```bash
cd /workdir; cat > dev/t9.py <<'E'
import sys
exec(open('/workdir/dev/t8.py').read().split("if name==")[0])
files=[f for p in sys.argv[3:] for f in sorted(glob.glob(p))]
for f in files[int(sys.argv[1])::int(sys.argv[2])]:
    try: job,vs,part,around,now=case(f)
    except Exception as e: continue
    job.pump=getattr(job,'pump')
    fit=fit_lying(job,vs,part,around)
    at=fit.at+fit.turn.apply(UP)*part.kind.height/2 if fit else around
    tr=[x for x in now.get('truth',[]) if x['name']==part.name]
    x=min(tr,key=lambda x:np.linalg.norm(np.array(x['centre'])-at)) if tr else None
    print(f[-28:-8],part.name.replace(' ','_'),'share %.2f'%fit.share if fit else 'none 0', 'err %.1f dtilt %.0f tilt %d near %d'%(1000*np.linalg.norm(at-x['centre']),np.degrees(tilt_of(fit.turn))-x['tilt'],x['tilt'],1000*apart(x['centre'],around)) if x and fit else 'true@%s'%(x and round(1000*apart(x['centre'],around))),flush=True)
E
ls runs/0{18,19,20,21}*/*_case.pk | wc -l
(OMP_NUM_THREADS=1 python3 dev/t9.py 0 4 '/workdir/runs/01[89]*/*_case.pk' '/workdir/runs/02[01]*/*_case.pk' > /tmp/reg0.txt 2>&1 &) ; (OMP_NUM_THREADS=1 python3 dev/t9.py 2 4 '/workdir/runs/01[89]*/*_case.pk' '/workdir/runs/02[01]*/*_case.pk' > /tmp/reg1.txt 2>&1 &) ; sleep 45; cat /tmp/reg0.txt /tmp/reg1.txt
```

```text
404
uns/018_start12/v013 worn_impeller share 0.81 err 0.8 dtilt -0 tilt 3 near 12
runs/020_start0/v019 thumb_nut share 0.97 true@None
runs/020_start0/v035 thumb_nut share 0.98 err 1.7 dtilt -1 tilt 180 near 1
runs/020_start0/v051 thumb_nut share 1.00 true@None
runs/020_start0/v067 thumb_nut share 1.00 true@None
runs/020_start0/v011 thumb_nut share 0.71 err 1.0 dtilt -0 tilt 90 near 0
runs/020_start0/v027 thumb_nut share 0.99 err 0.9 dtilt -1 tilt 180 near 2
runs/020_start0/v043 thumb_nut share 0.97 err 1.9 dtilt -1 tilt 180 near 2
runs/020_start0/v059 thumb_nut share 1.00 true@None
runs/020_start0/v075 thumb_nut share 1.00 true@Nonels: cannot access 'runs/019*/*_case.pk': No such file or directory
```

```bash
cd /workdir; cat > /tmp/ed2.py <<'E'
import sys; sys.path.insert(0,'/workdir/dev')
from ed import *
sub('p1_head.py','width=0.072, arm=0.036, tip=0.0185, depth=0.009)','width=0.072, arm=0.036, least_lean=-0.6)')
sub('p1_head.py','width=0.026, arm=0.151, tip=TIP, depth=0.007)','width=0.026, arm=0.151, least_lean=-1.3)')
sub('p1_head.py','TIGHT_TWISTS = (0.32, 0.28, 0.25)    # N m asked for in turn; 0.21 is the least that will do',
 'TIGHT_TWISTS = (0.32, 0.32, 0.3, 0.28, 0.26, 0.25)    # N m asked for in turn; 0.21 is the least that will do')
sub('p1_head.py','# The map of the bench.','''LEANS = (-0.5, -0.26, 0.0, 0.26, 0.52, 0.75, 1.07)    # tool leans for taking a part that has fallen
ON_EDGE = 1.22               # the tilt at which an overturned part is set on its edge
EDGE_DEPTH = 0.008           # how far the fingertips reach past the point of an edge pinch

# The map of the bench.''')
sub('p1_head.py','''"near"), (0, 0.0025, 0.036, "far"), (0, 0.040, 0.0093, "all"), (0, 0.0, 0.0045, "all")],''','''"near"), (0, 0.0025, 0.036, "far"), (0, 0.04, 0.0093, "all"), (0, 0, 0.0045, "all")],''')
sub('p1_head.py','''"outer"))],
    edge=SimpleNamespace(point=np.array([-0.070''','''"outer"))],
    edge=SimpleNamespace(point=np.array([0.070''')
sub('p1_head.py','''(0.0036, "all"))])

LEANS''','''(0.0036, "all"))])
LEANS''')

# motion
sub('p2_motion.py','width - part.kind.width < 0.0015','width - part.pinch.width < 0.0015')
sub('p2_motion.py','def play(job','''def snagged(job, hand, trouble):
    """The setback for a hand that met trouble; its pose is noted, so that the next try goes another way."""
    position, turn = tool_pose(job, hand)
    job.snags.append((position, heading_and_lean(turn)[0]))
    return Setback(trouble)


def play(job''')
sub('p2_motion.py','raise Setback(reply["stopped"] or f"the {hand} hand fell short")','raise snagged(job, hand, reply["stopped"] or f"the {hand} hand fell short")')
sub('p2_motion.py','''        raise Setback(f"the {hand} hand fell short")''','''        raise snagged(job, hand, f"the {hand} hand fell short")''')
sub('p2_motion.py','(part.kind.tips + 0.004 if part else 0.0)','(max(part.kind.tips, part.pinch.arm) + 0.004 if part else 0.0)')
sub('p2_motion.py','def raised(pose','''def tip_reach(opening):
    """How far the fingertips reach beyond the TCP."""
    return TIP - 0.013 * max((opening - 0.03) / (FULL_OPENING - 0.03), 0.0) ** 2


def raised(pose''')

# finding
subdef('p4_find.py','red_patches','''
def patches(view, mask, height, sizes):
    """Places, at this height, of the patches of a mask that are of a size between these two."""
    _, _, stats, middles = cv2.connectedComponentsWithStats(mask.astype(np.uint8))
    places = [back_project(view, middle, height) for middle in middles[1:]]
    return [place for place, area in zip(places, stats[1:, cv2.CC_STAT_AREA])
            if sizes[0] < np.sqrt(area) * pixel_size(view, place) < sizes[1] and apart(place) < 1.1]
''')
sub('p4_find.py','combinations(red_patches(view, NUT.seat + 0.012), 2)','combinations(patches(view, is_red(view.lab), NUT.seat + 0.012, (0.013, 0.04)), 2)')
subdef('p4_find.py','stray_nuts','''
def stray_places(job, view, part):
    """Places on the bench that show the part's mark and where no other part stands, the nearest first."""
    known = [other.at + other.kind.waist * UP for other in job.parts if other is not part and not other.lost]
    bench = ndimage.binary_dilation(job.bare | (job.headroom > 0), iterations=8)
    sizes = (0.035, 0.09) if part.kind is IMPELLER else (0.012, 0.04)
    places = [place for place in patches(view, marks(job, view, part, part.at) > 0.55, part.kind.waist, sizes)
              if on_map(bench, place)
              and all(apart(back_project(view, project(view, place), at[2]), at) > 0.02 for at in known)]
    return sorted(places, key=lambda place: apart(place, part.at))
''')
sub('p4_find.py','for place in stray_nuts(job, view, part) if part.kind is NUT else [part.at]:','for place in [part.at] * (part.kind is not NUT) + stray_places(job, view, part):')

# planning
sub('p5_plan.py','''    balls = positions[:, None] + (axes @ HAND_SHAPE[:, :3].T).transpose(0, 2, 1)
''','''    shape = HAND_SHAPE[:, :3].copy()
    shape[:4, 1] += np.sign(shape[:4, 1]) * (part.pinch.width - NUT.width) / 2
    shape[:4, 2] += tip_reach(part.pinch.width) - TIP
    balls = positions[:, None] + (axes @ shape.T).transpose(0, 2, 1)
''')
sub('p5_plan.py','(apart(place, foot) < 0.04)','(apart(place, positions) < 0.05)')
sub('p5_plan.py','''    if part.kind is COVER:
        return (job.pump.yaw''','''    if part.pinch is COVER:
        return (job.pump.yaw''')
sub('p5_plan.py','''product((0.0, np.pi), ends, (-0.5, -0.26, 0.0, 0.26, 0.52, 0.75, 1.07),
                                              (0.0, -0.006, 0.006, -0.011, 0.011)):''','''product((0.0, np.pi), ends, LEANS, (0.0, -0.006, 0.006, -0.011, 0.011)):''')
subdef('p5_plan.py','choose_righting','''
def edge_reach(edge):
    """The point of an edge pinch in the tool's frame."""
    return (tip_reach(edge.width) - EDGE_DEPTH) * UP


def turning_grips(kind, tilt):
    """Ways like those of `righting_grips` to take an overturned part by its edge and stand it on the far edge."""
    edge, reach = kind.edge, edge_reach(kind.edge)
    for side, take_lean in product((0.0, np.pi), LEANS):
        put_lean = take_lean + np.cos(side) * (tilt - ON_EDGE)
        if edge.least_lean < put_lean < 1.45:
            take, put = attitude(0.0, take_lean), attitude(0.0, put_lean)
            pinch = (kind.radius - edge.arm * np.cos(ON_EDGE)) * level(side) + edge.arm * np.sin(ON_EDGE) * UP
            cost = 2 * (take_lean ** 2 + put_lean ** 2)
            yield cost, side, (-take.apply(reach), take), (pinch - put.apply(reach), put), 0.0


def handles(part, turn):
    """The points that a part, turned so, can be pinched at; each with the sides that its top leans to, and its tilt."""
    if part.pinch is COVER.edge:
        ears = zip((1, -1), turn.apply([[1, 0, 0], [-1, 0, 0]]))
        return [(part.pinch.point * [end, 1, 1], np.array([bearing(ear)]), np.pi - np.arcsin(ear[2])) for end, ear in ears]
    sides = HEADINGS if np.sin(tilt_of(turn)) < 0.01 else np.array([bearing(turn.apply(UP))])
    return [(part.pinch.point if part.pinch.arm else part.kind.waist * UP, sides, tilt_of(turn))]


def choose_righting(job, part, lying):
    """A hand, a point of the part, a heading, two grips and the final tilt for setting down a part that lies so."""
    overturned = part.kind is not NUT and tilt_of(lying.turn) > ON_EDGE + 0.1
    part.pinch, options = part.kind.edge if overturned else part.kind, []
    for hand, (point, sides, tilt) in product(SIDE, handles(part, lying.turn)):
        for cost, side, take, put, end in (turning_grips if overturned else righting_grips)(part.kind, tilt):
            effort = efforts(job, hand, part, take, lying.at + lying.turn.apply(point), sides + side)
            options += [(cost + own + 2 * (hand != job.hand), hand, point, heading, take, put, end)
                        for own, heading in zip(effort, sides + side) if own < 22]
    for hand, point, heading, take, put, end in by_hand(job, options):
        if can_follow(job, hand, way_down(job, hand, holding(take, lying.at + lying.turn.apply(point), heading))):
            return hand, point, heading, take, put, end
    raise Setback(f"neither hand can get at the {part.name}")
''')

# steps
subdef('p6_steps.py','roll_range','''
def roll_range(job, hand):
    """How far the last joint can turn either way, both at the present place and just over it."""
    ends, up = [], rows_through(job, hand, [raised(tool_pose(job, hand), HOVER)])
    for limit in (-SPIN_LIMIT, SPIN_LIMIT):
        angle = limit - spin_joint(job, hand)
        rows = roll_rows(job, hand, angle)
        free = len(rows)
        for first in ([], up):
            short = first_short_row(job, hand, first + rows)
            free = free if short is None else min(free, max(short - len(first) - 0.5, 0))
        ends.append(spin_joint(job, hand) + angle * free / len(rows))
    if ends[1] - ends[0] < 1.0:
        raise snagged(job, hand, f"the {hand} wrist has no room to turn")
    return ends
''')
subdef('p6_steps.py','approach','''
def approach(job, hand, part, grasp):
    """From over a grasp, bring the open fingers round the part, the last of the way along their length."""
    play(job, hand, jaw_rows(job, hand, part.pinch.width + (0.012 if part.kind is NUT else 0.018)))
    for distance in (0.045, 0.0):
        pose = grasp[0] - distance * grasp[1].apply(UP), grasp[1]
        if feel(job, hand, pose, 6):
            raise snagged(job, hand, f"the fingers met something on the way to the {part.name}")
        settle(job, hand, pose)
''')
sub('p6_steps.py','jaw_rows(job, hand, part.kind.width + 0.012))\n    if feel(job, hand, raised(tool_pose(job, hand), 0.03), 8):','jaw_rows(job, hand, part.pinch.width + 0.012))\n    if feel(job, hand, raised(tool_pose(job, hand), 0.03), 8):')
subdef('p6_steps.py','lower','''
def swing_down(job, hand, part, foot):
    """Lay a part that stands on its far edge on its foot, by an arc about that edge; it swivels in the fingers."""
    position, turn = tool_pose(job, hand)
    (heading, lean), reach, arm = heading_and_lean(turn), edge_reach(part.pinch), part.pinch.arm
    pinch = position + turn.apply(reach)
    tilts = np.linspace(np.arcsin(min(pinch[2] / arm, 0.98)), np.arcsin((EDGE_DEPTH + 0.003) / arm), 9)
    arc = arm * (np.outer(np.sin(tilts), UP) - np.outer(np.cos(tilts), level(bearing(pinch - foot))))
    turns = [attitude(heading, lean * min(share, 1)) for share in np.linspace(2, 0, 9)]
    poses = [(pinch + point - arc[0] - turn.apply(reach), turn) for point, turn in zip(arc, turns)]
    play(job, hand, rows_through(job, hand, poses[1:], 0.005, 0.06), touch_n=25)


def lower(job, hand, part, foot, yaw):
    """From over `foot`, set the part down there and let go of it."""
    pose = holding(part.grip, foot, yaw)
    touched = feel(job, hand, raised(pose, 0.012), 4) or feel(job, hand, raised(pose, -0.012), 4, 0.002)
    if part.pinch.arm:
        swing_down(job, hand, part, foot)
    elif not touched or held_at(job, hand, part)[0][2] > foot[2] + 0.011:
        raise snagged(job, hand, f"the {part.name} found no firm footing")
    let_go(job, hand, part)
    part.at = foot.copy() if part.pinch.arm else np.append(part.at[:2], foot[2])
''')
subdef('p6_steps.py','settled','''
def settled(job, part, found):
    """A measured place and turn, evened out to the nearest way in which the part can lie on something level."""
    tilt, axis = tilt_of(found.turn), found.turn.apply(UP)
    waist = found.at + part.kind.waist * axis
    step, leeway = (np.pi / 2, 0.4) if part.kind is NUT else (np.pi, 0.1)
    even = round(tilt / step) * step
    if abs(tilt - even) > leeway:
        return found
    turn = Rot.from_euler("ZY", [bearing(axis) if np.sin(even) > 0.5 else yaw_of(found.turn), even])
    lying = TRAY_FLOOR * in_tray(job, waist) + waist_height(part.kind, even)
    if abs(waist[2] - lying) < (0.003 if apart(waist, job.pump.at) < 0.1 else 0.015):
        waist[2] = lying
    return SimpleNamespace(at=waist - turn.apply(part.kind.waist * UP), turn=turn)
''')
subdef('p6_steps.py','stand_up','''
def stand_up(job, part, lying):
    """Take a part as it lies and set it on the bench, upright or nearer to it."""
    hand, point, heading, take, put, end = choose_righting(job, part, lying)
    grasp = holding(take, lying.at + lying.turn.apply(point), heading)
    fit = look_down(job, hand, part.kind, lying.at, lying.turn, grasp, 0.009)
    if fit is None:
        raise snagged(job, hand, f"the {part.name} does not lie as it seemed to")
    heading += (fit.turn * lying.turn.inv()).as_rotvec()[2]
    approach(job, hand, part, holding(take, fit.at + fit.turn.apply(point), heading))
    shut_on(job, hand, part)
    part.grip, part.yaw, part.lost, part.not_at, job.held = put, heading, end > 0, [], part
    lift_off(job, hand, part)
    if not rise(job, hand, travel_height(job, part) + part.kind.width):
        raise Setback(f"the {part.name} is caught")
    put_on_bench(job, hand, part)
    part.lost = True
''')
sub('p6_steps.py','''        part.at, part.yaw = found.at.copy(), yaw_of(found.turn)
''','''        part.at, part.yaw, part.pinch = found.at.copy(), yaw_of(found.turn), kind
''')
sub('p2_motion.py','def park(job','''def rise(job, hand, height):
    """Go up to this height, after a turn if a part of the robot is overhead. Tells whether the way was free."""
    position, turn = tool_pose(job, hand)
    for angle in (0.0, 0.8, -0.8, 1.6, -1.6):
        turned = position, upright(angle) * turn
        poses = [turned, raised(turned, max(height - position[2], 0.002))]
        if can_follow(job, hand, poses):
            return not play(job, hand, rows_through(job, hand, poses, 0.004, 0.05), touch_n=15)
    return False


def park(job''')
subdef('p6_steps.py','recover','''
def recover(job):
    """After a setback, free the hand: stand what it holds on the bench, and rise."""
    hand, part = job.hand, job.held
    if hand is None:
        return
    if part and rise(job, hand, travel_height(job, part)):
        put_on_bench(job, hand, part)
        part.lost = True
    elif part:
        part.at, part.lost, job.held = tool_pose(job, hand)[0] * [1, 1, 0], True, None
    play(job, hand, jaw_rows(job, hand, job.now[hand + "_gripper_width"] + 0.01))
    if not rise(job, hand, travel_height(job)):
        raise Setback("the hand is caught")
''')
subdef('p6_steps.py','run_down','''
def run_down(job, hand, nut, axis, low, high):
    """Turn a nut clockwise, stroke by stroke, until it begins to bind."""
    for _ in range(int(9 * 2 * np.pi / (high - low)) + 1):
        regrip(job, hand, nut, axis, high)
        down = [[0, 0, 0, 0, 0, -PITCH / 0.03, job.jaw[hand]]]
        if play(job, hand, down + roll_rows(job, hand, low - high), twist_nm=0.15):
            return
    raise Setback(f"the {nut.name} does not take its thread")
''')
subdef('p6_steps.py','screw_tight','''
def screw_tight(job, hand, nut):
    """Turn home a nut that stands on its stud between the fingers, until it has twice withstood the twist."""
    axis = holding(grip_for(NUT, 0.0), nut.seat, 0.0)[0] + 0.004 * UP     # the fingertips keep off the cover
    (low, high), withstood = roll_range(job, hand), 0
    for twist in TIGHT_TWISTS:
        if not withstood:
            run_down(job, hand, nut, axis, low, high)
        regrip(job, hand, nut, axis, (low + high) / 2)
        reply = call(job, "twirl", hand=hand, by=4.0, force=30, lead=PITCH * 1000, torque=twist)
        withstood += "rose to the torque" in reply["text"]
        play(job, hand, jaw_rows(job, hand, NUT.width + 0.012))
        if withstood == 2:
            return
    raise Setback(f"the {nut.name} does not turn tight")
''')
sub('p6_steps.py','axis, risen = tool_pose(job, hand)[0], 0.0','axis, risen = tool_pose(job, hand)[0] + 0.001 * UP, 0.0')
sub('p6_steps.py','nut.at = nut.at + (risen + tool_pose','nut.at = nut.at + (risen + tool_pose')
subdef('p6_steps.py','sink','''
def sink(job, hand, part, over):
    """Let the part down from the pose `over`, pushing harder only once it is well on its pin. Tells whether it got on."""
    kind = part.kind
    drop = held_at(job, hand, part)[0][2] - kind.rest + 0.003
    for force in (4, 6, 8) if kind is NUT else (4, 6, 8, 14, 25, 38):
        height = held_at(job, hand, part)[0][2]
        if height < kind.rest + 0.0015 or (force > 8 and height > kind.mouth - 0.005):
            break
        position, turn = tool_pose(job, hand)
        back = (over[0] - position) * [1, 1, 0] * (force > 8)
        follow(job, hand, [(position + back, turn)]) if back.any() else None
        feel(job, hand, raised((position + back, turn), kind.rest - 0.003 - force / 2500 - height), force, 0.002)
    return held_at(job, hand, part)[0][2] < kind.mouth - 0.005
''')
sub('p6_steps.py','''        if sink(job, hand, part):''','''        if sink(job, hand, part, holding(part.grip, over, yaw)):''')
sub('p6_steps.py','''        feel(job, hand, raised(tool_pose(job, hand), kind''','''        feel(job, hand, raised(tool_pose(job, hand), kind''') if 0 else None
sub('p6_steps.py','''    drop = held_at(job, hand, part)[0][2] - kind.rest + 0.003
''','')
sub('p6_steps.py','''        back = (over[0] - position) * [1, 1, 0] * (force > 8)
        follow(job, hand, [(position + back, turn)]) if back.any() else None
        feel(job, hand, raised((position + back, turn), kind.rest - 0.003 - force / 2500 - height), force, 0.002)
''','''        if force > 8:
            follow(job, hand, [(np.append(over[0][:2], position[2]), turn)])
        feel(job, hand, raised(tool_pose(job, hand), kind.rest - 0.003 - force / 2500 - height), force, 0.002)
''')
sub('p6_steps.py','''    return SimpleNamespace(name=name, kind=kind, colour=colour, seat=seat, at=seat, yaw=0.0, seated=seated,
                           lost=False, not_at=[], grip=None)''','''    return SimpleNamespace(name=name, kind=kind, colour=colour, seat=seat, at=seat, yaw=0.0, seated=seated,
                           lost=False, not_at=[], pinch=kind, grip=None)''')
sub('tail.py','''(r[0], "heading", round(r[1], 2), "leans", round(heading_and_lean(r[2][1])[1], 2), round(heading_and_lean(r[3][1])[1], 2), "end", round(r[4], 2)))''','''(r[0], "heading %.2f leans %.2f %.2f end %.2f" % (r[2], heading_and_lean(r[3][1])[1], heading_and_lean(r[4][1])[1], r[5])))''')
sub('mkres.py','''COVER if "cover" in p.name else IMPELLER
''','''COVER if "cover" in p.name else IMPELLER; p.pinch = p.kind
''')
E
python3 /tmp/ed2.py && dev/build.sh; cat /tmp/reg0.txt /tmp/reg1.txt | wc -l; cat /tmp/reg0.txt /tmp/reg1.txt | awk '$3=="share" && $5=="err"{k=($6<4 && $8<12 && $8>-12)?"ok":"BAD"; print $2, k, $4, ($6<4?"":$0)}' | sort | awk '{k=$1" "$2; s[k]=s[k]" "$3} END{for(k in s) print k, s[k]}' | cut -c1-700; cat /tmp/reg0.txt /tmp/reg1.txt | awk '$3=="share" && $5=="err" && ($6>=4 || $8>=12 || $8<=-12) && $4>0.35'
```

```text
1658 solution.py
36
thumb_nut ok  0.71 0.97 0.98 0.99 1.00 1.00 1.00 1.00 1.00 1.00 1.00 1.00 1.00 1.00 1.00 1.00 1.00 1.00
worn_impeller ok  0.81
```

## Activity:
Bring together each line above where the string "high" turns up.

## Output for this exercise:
def run_down(job, hand, nut, axis, low, high):
    for _ in range(int(9 * 2 * np.pi / (high - low)) + 1):
        regrip(job, hand, nut, axis, high)
        if play(job, hand, down + roll_rows(job, hand, low - high), twist_nm=0.15):
    (low, high), withstood = roll_range(job, hand), 0
            run_down(job, hand, nut, axis, low, high)
        regrip(job, hand, nut, axis, (low + high) / 2)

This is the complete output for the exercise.